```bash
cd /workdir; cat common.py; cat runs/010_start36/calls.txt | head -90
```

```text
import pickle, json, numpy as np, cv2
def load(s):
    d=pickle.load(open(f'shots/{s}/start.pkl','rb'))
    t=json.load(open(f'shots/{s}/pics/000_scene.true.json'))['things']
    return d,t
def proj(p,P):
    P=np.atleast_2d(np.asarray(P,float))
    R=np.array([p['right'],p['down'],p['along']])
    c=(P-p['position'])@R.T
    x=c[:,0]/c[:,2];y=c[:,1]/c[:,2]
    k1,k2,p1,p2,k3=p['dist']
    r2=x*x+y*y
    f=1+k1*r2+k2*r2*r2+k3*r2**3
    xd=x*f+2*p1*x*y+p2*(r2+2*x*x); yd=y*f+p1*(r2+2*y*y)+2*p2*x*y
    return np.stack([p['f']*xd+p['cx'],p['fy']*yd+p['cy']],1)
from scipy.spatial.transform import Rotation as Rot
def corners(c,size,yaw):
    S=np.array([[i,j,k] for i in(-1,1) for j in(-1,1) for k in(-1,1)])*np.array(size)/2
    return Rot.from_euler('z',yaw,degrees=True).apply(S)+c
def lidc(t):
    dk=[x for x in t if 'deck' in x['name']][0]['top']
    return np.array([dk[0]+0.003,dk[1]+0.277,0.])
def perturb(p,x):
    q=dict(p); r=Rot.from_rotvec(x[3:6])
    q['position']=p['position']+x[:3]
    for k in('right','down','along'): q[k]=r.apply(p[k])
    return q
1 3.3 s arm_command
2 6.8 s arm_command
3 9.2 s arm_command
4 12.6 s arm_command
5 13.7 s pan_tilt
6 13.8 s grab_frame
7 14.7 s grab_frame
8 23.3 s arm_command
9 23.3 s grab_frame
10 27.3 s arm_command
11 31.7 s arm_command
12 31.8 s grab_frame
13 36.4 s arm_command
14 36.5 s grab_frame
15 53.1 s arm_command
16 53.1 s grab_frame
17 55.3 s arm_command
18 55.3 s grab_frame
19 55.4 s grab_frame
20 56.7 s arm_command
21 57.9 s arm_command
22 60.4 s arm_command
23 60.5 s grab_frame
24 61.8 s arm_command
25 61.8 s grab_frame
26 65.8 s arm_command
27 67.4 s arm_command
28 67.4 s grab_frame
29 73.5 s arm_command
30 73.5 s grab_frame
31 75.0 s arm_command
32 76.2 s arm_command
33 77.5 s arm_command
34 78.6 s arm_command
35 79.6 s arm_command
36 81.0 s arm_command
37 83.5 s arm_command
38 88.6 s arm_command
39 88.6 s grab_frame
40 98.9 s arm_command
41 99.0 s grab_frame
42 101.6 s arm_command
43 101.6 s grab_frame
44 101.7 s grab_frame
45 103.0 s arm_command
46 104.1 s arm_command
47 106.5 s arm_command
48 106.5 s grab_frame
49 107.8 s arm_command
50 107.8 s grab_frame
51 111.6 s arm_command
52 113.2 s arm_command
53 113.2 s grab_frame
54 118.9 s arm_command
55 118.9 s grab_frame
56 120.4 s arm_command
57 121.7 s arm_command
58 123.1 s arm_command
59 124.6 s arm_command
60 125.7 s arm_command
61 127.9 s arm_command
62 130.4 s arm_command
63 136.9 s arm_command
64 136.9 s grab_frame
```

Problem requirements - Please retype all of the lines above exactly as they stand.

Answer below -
```bash
cd /workdir; cat common.py; cat runs/010_start36/calls.txt | head -90
```

```text
import pickle, json, numpy as np, cv2
def load(s):
    d=pickle.load(open(f'shots/{s}/start.pkl','rb'))
    t=json.load(open(f'shots/{s}/pics/000_scene.true.json'))['things']
    return d,t
def proj(p,P):
    P=np.atleast_2d(np.asarray(P,float))
    R=np.array([p['right'],p['down'],p['along']])
    c=(P-p['position'])@R.T
    x=c[:,0]/c[:,2];y=c[:,1]/c[:,2]
    k1,k2,p1,p2,k3=p['dist']
    r2=x*x+y*y
    f=1+k1*r2+k2*r2*r2+k3*r2**3
    xd=x*f+2*p1*x*y+p2*(r2+2*x*x); yd=y*f+p1*(r2+2*y*y)+2*p2*x*y
    return np.stack([p['f']*xd+p['cx'],p['fy']*yd+p['cy']],1)
from scipy.spatial.transform import Rotation as Rot
def corners(c,size,yaw):
    S=np.array([[i,j,k] for i in(-1,1) for j in(-1,1) for k in(-1,1)])*np.array(size)/2
    return Rot.from_euler('z',yaw,degrees=True).apply(S)+c
def lidc(t):
    dk=[x for x in t if 'deck' in x['name']][0]['top']
    return np.array([dk[0]+0.003,dk[1]+0.277,0.])
def perturb(p,x):
    q=dict(p); r=Rot.from_rotvec(x[3:6])
    q['position']=p['position']+x[:3]
    for k in('right','down','along'): q[k]=r.apply(p[k])
    return q
1 3.3 s arm_command
2 6.8 s arm_command
3 9.2 s arm_command
4 12.6 s arm_command
5 13.7 s pan_tilt
6 13.8 s grab_frame
7 14.7 s grab_frame
8 23.3 s arm_command
9 23.3 s grab_frame
10 27.3 s arm_command
11 31.7 s arm_command
12 31.8 s grab_frame
13 36.4 s arm_command
14 36.5 s grab_frame
15 53.1 s arm_command
16 53.1 s grab_frame
17 55.3 s arm_command
18 55.3 s grab_frame
19 55.4 s grab_frame
20 56.7 s arm_command
21 57.9 s arm_command
22 60.4 s arm_command
23 60.5 s grab_frame
24 61.8 s arm_command
25 61.8 s grab_frame
26 65.8 s arm_command
27 67.4 s arm_command
28 67.4 s grab_frame
29 73.5 s arm_command
30 73.5 s grab_frame
31 75.0 s arm_command
32 76.2 s arm_command
33 77.5 s arm_command
34 78.6 s arm_command
35 79.6 s arm_command
36 81.0 s arm_command
37 83.5 s arm_command
38 88.6 s arm_command
39 88.6 s grab_frame
40 98.9 s arm_command
41 99.0 s grab_frame
42 101.6 s arm_command
43 101.6 s grab_frame
44 101.7 s grab_frame
45 103.0 s arm_command
46 104.1 s arm_command
47 106.5 s arm_command
48 106.5 s grab_frame
49 107.8 s arm_command
50 107.8 s grab_frame
51 111.6 s arm_command
52 113.2 s arm_command
53 113.2 s grab_frame
54 118.9 s arm_command
55 118.9 s grab_frame
56 120.4 s arm_command
57 121.7 s arm_command
58 123.1 s arm_command
59 124.6 s arm_command
60 125.7 s arm_command
61 127.9 s arm_command
62 130.4 s arm_command
63 136.9 s arm_command
64 136.9 s grab_frame
```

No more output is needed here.